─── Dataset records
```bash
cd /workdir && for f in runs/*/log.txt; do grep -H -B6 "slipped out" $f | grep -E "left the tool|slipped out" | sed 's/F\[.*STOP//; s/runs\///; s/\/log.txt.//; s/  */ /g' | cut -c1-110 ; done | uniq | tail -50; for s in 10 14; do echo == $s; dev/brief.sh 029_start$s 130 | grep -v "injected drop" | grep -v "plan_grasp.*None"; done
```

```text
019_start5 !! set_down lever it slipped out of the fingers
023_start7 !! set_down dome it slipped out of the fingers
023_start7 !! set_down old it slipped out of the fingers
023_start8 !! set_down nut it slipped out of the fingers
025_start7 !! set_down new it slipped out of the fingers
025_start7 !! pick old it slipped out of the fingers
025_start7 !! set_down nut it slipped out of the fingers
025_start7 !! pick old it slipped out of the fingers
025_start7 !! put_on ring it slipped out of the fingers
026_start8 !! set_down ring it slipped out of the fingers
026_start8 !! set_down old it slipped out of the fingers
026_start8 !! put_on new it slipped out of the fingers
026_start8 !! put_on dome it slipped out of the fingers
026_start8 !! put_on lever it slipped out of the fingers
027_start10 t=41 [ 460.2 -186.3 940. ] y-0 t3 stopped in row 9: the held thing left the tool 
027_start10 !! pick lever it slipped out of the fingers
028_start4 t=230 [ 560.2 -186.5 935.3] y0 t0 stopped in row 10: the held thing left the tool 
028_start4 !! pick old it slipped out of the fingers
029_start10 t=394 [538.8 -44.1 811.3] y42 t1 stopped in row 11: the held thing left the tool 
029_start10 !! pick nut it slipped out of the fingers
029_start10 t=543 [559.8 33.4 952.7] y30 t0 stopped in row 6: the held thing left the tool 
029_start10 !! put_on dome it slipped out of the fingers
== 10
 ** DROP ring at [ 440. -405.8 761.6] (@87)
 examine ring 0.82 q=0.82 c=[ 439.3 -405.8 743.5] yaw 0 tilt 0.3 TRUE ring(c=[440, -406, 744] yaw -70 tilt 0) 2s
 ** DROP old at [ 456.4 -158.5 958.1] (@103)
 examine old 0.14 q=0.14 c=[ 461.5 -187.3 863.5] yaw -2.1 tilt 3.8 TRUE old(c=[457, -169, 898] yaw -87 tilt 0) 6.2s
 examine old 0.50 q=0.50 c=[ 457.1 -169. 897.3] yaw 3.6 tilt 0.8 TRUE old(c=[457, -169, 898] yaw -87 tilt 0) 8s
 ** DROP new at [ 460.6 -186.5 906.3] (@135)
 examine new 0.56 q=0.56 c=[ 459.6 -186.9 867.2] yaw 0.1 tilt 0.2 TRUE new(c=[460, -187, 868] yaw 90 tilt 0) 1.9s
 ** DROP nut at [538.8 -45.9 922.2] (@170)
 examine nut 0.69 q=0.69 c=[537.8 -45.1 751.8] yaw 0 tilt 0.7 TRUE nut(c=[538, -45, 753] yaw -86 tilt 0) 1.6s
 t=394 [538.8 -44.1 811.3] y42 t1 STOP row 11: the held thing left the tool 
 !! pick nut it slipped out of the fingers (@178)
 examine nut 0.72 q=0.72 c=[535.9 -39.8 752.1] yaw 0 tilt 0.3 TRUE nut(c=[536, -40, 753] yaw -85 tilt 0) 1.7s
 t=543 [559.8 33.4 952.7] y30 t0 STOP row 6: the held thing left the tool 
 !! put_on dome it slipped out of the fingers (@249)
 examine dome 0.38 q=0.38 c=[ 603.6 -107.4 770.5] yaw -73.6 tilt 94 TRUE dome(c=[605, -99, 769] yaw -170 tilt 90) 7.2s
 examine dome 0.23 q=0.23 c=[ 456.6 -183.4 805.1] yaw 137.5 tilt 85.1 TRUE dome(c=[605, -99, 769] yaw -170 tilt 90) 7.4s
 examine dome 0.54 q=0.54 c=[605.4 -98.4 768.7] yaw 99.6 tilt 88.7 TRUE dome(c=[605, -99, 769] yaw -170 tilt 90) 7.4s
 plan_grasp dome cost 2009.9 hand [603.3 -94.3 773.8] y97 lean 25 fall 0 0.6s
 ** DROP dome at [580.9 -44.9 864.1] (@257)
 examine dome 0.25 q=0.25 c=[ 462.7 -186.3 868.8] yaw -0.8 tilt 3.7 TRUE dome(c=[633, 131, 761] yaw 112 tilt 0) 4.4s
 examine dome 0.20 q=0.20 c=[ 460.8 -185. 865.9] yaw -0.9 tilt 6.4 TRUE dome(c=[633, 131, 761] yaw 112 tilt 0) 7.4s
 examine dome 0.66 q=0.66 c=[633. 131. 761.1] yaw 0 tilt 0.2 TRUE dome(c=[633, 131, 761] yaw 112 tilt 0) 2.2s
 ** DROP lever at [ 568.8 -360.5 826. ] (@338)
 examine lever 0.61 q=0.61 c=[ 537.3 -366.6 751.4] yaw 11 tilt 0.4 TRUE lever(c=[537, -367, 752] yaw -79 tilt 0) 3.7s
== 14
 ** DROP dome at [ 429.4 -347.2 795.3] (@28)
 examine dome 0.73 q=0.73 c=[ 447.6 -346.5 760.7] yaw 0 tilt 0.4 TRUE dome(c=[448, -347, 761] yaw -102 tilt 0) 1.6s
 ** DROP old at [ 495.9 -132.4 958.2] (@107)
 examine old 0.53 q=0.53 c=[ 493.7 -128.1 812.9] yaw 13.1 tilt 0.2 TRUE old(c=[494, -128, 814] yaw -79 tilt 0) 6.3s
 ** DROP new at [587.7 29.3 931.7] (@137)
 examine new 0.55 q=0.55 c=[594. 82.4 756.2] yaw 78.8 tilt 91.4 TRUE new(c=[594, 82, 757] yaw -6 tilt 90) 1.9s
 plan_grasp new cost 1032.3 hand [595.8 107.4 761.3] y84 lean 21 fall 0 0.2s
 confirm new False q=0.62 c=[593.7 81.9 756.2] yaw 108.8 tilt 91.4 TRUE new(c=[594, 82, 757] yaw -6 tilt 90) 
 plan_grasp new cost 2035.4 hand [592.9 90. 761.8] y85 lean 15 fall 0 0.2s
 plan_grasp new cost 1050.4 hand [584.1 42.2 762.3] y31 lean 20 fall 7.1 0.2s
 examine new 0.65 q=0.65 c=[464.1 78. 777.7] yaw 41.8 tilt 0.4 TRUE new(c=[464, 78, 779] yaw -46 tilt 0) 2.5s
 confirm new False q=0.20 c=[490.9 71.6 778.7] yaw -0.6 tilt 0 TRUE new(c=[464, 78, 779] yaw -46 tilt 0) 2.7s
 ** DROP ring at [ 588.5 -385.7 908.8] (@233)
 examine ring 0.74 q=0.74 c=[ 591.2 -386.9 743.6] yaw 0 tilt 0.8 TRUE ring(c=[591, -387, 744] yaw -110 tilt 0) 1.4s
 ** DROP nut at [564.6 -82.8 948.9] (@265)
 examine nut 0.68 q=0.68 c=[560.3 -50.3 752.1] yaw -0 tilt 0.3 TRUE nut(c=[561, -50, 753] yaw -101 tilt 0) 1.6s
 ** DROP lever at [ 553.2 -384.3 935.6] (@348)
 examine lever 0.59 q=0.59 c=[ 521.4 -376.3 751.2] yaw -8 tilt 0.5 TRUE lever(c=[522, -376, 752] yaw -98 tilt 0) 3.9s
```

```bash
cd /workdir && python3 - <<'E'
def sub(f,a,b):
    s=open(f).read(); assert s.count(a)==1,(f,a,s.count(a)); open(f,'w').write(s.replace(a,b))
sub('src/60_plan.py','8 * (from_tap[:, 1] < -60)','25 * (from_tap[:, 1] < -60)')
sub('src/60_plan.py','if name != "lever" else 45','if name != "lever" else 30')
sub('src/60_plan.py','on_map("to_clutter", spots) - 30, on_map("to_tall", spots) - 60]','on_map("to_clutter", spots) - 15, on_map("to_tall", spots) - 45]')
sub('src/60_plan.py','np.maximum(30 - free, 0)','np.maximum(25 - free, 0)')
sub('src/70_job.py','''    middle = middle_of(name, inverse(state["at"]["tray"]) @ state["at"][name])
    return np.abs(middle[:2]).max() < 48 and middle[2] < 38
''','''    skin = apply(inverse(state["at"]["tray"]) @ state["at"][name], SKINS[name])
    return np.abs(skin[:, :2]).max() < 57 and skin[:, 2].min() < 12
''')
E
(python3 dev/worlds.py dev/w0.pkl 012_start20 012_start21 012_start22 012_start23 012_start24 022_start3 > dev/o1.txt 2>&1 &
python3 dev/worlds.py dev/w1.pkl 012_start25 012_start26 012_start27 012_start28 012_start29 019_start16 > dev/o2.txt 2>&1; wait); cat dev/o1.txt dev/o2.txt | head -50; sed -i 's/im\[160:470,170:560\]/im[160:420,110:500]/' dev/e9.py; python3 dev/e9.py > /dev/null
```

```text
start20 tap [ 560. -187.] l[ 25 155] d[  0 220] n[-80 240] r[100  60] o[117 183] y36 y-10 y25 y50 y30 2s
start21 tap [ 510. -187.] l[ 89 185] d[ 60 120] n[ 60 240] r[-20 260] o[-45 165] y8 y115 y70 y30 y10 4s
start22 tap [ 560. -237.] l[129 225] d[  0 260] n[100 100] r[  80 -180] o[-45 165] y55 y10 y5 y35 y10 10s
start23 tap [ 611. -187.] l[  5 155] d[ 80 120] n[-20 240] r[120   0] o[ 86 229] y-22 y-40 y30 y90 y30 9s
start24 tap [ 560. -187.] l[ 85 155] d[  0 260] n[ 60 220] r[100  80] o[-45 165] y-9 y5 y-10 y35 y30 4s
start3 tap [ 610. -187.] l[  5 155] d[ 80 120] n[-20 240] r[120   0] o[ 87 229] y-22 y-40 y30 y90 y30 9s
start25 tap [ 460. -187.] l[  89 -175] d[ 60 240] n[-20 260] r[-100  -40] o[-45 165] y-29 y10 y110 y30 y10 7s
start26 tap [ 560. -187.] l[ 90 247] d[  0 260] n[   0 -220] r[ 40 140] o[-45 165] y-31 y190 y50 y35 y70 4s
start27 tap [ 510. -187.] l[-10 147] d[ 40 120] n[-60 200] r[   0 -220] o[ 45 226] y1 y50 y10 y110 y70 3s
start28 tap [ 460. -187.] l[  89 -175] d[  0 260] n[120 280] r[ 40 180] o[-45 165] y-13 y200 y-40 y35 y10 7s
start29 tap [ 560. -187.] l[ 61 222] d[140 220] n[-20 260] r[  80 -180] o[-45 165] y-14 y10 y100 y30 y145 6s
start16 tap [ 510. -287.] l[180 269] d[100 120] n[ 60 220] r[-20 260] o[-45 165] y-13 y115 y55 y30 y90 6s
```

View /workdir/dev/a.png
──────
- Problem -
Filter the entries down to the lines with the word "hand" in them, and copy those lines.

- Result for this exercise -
 plan_grasp dome cost 2009.9 hand [603.3 -94.3 773.8] y97 lean 25 fall 0 0.6s
 plan_grasp new cost 1032.3 hand [595.8 107.4 761.3] y84 lean 21 fall 0 0.2s
 plan_grasp new cost 2035.4 hand [592.9 90. 761.8] y85 lean 15 fall 0 0.2s
 plan_grasp new cost 1050.4 hand [584.1 42.2 762.3] y31 lean 20 fall 7.1 0.2s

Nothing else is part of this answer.